Construction_Growth_ImageToday Bloomberg Business 
reported the statistics behind a trend already well known to manufacturers and construction contractors: The good times are back! In the second quarter the US economy grew at a very healthy 3.9% annualized rate on the back of exceptional growth in manufacturing and construction. Investments in new offices and factories were 6.2% higher and residential construction grew 9.3%. We have been hearing about this for some time from manufacturers and contractors who've been reporting that they are busier now than any time since the 2008 recession. This is great news, of course, but it also brings its own set of challenges. We have been hearing consistently about 3 particular challenges, so we thought we'd share them.

This time the return of the construction market seems to be different than the typical upswing of a regular business cycle. Our customers report that an evolution is required in the way business needs to be done. This presents itself in the form of three primary challenges:

1. Continuing margin pressure

Usually you expect that increased demand will allow better margins for producers in the short term, at least until more producers start getting into the market. This does not seem to be the case this time. In the infrastructure market this is most likely because the customer is in the public sector where budgets continue to be very tight. In the bigger view, though, technology enables more transparency which, in turn, demands more cost efficiency in both public sector and private sector projects.

2. Inventory management

This one is quite traditional. We hear customers and prospects say that increased volume presents the age-old problem of managing more inventory. They will take this problem every day over slow demand, but they also recognize that bloated inventories were the root cause of most of their problems in managing through the 2008 downturn. Most now want to be proactive about setting up systems to help make inventory logistics be more efficient and manage inventory control. 

3. Need to be productive everywhere

Operating under heavy margin pressure in responding to increasing demand requires manufacturers and contractors to be more productive than ever before. We hear people say that it feels like they need to produce more productivity in places that they never considered possible before. This is why lean manufacturing and lean construction initiatives are gaining very strong traction in the market. This is also why manufacturers and contractors are embracing technology like never before.

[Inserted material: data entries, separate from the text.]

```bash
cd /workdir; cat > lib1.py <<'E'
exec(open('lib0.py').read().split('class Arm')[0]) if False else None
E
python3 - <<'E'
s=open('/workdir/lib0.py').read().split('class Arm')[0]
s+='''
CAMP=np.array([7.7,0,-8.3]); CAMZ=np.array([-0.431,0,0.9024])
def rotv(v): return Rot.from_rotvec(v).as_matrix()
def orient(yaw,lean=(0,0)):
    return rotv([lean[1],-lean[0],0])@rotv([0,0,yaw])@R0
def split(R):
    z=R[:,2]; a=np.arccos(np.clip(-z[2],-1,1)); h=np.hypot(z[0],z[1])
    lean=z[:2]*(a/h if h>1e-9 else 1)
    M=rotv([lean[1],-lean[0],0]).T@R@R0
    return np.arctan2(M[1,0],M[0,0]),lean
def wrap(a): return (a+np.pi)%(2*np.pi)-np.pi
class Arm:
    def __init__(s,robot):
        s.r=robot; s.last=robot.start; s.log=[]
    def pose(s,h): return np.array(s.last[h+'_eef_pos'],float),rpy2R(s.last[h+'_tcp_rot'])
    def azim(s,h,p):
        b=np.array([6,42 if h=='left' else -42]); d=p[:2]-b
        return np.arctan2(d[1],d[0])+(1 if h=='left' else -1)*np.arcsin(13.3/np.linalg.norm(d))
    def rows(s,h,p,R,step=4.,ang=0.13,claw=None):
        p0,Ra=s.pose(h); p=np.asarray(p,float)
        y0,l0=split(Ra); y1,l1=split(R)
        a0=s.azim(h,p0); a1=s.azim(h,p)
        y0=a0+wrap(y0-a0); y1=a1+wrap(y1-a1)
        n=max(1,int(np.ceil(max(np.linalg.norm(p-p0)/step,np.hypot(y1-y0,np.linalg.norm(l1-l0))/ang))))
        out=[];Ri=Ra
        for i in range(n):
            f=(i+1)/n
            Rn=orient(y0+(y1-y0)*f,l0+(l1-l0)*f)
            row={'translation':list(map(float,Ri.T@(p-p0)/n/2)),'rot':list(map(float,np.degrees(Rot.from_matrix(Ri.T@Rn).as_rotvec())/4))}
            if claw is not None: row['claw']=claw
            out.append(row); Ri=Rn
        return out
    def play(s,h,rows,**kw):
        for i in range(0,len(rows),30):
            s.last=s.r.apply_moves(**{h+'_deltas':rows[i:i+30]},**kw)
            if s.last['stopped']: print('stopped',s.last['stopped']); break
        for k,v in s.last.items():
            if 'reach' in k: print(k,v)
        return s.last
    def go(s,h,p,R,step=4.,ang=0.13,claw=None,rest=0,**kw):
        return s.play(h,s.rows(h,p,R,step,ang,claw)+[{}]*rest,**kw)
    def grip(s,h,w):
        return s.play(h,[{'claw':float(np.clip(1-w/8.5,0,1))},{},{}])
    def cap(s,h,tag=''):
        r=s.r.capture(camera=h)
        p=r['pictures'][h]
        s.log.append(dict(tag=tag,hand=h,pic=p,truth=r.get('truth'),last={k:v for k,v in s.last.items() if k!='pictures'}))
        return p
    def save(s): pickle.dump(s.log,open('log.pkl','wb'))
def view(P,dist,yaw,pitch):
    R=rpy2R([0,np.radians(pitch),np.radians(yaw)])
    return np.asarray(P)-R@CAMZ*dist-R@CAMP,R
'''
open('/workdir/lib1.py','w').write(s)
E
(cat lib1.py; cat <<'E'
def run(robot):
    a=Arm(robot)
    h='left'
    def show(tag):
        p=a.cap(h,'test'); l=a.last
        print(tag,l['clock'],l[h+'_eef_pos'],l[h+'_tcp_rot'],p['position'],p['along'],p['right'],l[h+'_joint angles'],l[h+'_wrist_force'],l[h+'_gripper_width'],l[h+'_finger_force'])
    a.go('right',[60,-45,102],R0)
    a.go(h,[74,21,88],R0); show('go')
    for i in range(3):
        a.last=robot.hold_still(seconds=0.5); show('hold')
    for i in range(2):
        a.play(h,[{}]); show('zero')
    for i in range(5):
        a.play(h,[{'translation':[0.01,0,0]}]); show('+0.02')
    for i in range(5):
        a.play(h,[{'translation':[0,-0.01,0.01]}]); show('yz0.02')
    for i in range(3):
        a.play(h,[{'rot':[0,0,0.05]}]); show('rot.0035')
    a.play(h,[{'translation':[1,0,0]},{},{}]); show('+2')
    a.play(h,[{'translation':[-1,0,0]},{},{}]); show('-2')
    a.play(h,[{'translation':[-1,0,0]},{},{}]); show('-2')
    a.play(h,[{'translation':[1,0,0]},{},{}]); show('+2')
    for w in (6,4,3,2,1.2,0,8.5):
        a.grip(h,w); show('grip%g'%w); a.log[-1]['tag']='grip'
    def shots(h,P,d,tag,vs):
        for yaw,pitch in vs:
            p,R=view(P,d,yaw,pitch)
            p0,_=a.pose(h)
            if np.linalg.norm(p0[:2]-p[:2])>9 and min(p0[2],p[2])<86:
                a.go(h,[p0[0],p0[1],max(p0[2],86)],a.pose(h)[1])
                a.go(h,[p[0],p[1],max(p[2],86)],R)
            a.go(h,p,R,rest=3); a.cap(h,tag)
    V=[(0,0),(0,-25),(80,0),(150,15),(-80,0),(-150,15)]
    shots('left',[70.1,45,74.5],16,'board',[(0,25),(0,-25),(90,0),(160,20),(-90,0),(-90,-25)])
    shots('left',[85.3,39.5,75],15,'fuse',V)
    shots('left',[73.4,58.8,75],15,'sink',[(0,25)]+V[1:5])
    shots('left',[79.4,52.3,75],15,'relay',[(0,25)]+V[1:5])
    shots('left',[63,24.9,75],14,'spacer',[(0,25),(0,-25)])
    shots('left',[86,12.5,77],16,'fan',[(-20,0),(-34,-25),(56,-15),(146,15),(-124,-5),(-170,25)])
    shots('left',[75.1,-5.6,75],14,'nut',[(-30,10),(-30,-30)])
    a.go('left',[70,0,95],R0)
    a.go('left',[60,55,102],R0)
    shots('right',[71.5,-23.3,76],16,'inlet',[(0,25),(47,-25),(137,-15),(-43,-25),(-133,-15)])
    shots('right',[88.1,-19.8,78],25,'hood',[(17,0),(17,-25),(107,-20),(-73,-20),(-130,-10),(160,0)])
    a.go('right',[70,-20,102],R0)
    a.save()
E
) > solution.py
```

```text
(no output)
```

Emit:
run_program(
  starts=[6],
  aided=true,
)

We've been saying for a while that the infrastructure market is in the early stage of an unprecedented opportunity for those who adapt to the challenges of evolving business practices. These are what we have observed from our discussions with manufacturers and contractors. What do you see?


About Idencia

Our purpose at Idencia is to offer infrastructure asset tracking solutions that improve productivity throughout the infrastructure value chain.. to create lean infrastructure. Our subscription offering applies RFID tracking to infrastructure products from the time of manufacture through end-of-life. As a cloud-hosted product tracking system that is seamless between manufacturers, contractors and asset managers, Idencia adds information value to all, eliminates redundancy and saves time. If you would like to learn how Idencia can help your company, we invite you to download a copy of our Idencia Primer ebook.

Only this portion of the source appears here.